#000696 – 25 de Julho de 2021
Backxwash faz-me tremer. Atinge-me a aspereza das palavras, vulneráveis e violentas. Prende-me o olhar aquela presença em palco, rodeada de fumo e uma simplicidade de filme de terror a preto e branco antigo. Aquilo que nos vídeos de ContraPoints é sarcasmo e subtileza, na música de Backxwash é punk e murro no estômago. Estas mulheres vivem na pele o que Beauvoir nos lembrou, “On ne naît pas femme : on le devient”. O processo por que passa uma mulher transgénero tem tudo para estar próximo das lutas feministas. Fico triste, assustado mesmo, com a animosidade que nasceu nos EUA entre diferentes grupos ativistas que só perdem em se esquecer que a sua luta é a mesma. Sendo homem, ou nem sabendo o que é isso de ser homem ou como me torno homem, vejo de fora, confuso, perco coordenadas e tento lembrar-me ainda que as causas são comuns, todas as causas humanas de emancipação são por natureza comuns a todos os humanos. “Injustice anywhere is a threat to justice everywhere. We are caught in an inescapable network of mutuality.”, nas palavras de Luther King.
Começam a aproximar-se eleições em Portugal e fico ansioso. Até aqui começou a política a ficar infetada desta separação artificial entre o credo da política de identidade e tudo o resto. Este muro é muito perigoso porque alinha os agressores com as vítimas (a extrema direita, sobretudo a aceleracionista, também é identitária e quer que tudo seja definido em termos de raça e nação) e afasta aliados naturais. Nos EUA alguns liberais juntaram-se a conservadores, numa tépida “alternativa” ao discurso vigente. Basicamente, puxaram o centro político ainda mais para a direita e usaram a capacidade que o capitalismo tem de mercantilizar as próprias aspirações políticas das pessoas. Simplificam, dizendo que o que se passa é “um extremar de posições”, e com isso parecem sugerir que o debate político deve ser uma conversa amena, em que só falamos dos pontos em comum. Isto é também um sintoma da degradação da nossa intuição democrática. A dissidência caminha para uma quase-criminalização e simples diferenças de opinião são vistas como ataques pessoais. É má a forma como os grupos identitários fazem disto arma, mas também não é boa a ideia dos liberais americanos de evitar ideias que ponham em causa o consenso.

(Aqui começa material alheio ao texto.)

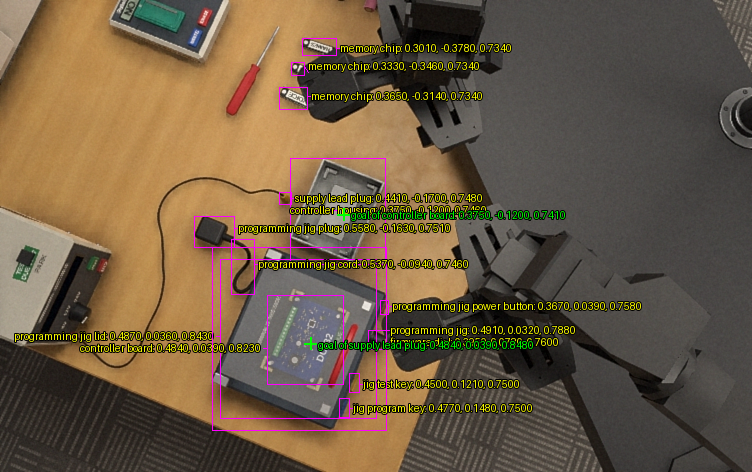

A expressão Free Speech é muito feliz, mais do que Freedom of Expression. É disso que precisamos: de, em conversa, em debate formal ou discussão informal, em espaço público podermos ter um discurso livre. A ideia que a liberdade é sobretudo a liberdade de expressarmos quem somos, que identidade e emoções nos definem é limitada e não tem grande alcance político. Como alguém disse, um bom teste a fazer a um regime democrático é que este permita ser posto em causa. Sabemos, por exemplo, que estamos na presença de um regime ditatorial quando os cidadãos não têm forma de depor o governo pacificamente (com eleições, por exemplo). Isto faz parte uma ideia mais ampla, que a ciência já defende há mais tempo. Precisamos deste talento precioso e que sempre esteve debaixo de ameaça: a capacidade de argumentar contra uma ideia e de esta estar sujeita a caducar. Liberdade, entre outras coisas, é termos sempre a possibilidade de nos defendermos, pacificamente, com a inteligência de que formos capazes. De usarmos, como no título do livro de Suzette Haden Elgin, “The Gentle Art of Verbal Self-Defense”.